Audit and risks committee
Since April 23, 2020, the Audit and risks committee has four members: Ms. Cécile Cabanis, Chairperson, Mr. Willy Kissling, Ms. Jill Lee and Ms. Fleur Pellerin. Three out of four members, including its Chair, are independent, i.e. 75%. Mr. Pierre Lévêque, Director of Internal Audit, is the secretary of the Audit and risks committee.
The committee meets at the initiative of its Chairperson or at the request of the Chairman and CEO. At least five meetings are held during the year.
The committee may invite any person it wishes to hear to its meetings. The statutory auditors attend meetings at which financial statements are reviewed and, depending on the agenda, all or some of the other meetings. It may also require the CEO to provide any documents it deems to be useful. It may also commission studies from external consultants.

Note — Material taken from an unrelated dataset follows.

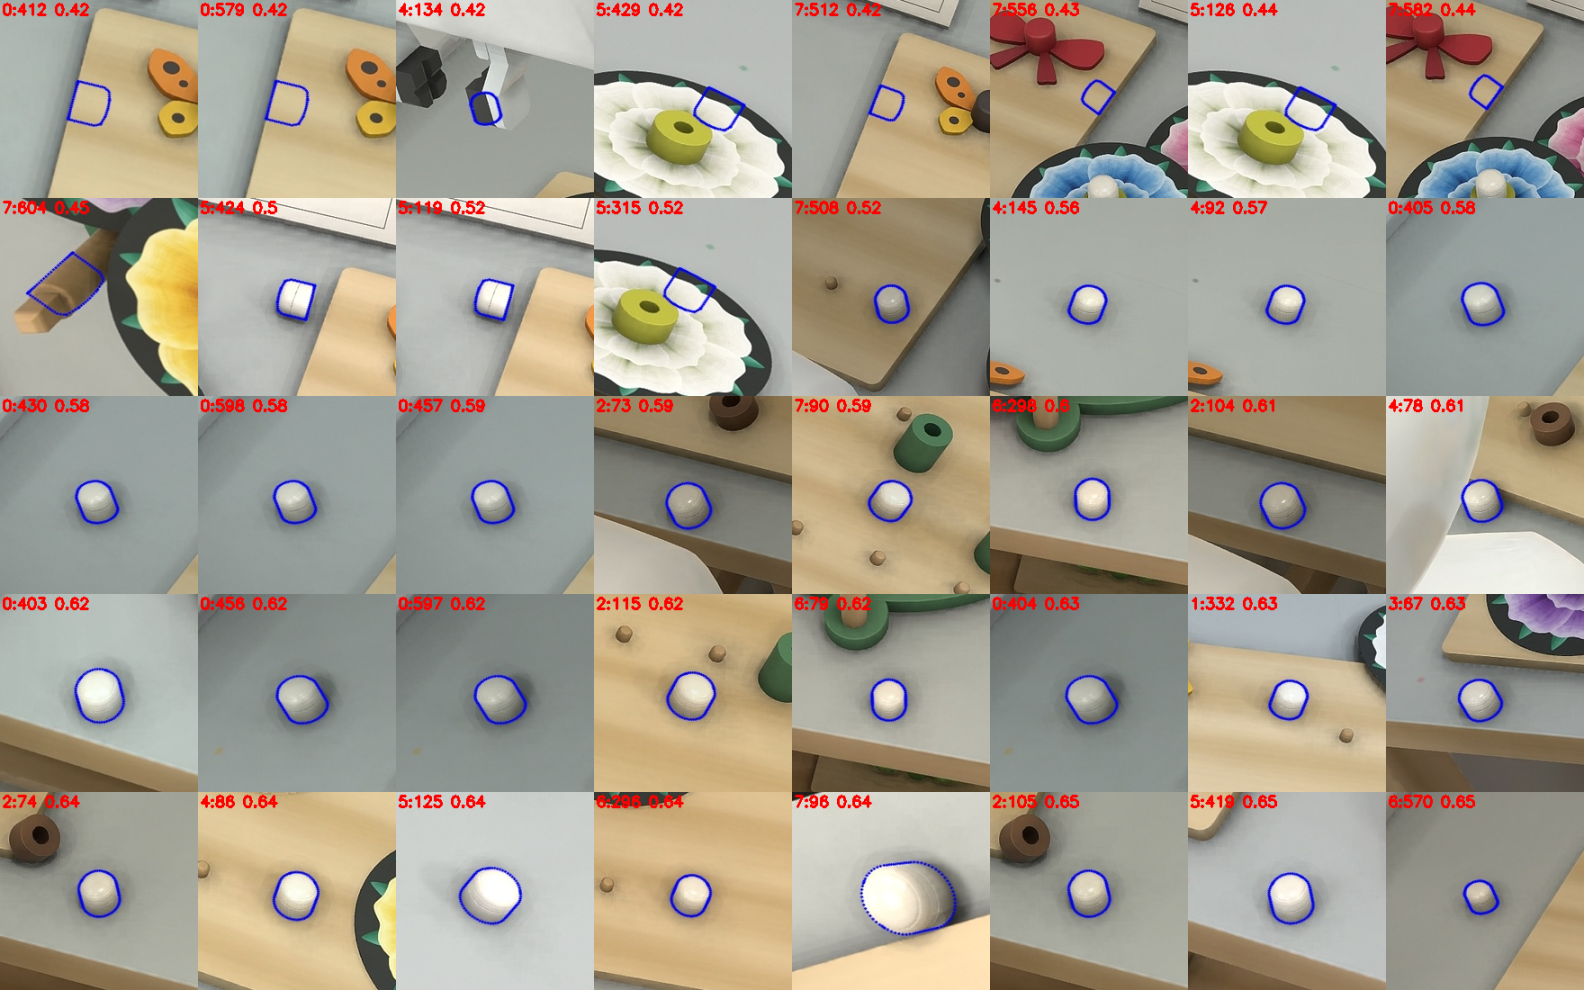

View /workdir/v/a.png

A cornerstone of the Group’s internal control system, the Audit and risks committee is responsible for preparing the work of the Board of directors, making recommendations to the Board and issuing opinions on financial, extra-financial, accounting and risk management issues. Accordingly, it:
- prepares for the annual and interim financial statements to be approved by the Board and, more particularly:
- checks the relevancy and consistency of the accounting methods used for drawing up consolidated and corporate accounts, as well as checking that significant transactions at the Group level have been dealt with appropriately and that rules relating to the scope of consolidation have been complied with,
- analyses the scope of consolidation, risks, including those of a social and environmental nature, and off-balance sheet commitments as well as the financial position and the cash position,
- examines the process for drawing up financial and extra-financial information;
- reviews the draft annual report, which is also the registration document which contains information on internal control, and receives comments from the AMF thereon, if any; also reviews the draft reports on the interim financial statements and other main financial documents;
- makes recommendations concerning the appointment or re-appointment of the statutory auditors;
- handles follow-up on legal control of annual and consolidated accounts made by statutory auditors, including by examining the external audit plan and results of controls made by statutory auditors;
- verifies the auditors’ independence, in particular by reviewing fees paid by the Group to their firm and network and by giving prior approval for assignments that, strictly speaking, fall outside the scope of the auditing of the financial statements;
- monitors the efficiency of internal control and risk management systems. For this purpose, it:
- reviews the organization and resources used for internal audit, as well as its annual work schedule, and receives a quarterly summary report on the findings of the audits carried out,
- reviews the mapping of risks related to the company’s business and its year-on-year evolution, and ensures procedures are implemented to prevent and reduce them,
- reviews risk mitigation and coverage optimization,
- reviews the rollout of the Group’s internal control system and acknowledges the outcome of entities’ self-assessment regarding internal control. It ensures procedures are implemented to identify and handle anomalies,
- ascertains the existence of Group compliance policies notably concerning competition, anti-bribery, ethics and data protection and the measures implemented to ensure that these policies are circulated and applied.
The Audit and risks committee examines proposals for distribution as well as the amount of financial authorizations submitted for approval at Annual Shareholders’ Meetings.
The Audit and risks committee reviews all financial and accounting issues and those related to risk management submitted to it by the Board of directors.
The Audit and risks committee presents the findings of its works and how they contribute to the integrity of the financial and extra-financial information. It informs the Board of the follow-up actions that it proposes to take. The Chairperson of the Audit committee keeps the Chairman and the Vice-chairman independent lead director promptly informed of any difficulties encountered.